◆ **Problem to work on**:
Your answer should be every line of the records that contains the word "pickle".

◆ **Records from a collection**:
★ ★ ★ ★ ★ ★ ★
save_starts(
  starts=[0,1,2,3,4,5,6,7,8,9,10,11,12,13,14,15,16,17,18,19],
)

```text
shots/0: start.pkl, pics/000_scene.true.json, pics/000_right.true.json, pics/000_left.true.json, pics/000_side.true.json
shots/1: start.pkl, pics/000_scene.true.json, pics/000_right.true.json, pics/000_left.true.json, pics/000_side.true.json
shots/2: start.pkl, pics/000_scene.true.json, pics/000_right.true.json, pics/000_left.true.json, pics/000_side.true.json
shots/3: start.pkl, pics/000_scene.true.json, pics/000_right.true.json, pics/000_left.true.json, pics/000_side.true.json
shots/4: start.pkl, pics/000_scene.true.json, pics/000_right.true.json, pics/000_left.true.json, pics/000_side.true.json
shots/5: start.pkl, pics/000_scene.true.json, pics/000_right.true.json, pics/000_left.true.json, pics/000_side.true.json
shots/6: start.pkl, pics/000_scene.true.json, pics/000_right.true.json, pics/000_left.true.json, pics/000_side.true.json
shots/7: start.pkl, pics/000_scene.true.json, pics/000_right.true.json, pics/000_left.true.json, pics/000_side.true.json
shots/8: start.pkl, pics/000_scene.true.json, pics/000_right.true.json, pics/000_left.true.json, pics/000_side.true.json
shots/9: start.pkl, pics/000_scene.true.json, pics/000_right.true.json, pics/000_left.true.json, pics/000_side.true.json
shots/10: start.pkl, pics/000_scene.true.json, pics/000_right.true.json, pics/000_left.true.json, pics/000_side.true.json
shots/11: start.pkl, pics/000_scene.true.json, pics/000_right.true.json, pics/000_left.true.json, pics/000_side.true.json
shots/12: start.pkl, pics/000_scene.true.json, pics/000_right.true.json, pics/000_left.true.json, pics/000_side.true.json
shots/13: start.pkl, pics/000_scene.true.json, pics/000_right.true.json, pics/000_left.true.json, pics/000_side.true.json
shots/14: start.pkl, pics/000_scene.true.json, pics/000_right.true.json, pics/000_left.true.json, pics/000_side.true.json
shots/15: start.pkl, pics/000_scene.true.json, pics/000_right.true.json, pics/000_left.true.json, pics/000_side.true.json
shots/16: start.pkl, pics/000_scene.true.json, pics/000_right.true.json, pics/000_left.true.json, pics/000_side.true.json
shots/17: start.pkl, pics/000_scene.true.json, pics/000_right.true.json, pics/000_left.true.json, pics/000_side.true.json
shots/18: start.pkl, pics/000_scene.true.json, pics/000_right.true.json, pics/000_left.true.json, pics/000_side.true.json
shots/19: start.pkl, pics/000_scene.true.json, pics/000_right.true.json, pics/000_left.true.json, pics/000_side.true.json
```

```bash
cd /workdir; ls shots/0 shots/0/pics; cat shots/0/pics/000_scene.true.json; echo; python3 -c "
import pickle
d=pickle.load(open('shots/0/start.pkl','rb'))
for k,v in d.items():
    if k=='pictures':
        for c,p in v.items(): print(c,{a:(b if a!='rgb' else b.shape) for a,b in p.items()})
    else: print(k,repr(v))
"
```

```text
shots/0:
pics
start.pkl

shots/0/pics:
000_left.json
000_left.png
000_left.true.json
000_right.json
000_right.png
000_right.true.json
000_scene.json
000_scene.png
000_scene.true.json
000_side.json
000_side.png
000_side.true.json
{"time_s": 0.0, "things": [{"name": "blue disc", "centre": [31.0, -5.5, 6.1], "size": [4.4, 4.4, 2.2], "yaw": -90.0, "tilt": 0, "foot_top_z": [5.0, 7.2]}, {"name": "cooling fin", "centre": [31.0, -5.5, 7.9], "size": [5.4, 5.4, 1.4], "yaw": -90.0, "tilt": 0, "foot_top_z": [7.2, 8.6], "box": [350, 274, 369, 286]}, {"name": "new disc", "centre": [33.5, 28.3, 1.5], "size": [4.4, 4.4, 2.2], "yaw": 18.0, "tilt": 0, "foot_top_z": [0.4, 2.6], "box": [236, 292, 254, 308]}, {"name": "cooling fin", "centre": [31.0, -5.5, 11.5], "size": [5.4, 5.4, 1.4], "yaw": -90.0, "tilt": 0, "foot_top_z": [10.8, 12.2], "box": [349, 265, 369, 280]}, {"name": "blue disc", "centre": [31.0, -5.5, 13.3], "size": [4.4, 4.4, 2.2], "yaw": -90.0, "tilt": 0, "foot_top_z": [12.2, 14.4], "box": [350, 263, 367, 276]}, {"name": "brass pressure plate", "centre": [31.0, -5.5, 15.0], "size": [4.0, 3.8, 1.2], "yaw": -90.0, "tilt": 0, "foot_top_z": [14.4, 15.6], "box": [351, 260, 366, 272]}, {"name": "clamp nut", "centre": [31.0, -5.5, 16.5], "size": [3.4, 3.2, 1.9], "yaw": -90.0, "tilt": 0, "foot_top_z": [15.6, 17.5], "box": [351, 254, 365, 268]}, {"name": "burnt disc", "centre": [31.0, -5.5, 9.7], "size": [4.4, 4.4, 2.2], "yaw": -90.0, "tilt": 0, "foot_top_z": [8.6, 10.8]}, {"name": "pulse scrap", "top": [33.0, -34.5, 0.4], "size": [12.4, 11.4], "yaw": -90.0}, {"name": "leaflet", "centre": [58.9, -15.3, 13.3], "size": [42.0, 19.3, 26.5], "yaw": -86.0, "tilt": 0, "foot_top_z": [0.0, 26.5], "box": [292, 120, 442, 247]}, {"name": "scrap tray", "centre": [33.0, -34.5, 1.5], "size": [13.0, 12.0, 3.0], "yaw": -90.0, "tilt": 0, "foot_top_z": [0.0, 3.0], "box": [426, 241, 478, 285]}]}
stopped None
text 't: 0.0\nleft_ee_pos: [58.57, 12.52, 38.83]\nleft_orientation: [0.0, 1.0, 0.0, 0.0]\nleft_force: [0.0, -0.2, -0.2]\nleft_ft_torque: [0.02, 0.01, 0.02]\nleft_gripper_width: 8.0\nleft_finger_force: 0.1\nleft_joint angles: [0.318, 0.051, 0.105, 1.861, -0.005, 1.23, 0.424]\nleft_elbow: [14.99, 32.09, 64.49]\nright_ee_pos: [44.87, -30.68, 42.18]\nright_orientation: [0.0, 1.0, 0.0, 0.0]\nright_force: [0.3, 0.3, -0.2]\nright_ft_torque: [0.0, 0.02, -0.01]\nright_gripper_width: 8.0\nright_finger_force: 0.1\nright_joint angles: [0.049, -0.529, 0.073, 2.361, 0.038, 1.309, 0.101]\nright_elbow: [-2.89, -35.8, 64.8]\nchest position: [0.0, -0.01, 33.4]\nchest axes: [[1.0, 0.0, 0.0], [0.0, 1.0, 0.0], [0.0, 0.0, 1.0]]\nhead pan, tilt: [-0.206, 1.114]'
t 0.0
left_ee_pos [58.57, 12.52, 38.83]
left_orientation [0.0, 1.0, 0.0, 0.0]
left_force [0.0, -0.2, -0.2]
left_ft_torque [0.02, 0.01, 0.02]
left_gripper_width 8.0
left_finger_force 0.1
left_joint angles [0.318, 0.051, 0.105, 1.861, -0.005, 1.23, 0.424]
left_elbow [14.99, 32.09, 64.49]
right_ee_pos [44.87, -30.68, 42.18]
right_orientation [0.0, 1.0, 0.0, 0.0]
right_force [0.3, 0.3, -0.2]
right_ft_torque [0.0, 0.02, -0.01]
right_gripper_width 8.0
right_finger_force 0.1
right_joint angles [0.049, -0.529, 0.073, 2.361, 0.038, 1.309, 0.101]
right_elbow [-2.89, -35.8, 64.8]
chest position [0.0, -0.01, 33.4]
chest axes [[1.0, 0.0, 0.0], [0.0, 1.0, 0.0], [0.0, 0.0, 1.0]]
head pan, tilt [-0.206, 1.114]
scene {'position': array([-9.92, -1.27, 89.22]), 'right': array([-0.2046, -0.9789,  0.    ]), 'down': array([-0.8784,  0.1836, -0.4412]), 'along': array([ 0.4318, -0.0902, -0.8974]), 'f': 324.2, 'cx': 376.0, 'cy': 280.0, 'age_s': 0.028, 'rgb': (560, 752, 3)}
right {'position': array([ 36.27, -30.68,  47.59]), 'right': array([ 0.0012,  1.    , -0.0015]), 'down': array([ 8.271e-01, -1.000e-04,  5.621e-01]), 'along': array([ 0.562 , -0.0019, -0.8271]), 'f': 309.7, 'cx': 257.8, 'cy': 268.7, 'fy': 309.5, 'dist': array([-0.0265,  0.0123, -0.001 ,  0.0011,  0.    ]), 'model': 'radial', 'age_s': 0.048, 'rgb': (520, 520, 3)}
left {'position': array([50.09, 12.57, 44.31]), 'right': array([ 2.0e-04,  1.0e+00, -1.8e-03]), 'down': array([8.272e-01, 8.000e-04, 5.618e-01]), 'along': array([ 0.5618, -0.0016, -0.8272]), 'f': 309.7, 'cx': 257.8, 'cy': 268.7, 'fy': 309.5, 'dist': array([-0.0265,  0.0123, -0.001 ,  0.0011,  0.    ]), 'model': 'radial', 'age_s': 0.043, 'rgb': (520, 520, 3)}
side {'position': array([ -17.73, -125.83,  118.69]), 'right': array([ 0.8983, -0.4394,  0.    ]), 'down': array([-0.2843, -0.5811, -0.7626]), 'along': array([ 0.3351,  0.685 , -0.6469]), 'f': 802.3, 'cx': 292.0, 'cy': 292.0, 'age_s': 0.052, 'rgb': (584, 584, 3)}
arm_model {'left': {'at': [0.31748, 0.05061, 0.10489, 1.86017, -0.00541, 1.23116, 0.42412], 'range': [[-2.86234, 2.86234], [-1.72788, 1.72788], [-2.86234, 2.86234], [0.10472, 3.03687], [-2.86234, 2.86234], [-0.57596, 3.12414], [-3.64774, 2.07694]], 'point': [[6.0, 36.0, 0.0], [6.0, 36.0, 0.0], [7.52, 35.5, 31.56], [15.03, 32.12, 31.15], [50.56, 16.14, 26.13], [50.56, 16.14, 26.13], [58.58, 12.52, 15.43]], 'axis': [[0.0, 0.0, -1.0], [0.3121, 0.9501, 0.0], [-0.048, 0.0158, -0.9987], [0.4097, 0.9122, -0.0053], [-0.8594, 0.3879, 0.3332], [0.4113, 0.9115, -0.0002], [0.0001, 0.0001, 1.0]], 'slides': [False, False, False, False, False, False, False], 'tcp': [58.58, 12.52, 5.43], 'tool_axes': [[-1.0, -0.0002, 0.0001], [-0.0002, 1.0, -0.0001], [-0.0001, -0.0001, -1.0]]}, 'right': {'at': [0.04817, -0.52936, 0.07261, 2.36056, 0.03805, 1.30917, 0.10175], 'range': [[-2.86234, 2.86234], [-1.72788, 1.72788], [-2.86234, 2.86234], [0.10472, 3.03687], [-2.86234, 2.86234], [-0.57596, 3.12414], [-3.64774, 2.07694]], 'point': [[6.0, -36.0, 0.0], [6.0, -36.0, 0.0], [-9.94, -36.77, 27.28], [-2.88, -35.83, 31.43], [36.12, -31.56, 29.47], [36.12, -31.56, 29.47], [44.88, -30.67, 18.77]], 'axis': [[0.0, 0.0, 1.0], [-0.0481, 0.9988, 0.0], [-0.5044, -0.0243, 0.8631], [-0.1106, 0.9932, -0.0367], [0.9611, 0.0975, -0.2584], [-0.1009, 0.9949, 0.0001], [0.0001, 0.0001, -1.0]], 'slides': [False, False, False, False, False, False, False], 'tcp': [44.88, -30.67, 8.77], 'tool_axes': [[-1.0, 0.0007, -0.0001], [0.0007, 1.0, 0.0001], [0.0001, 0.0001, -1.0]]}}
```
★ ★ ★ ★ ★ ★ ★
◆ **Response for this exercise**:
import pickle
d=pickle.load(open('shots/0/start.pkl','rb'))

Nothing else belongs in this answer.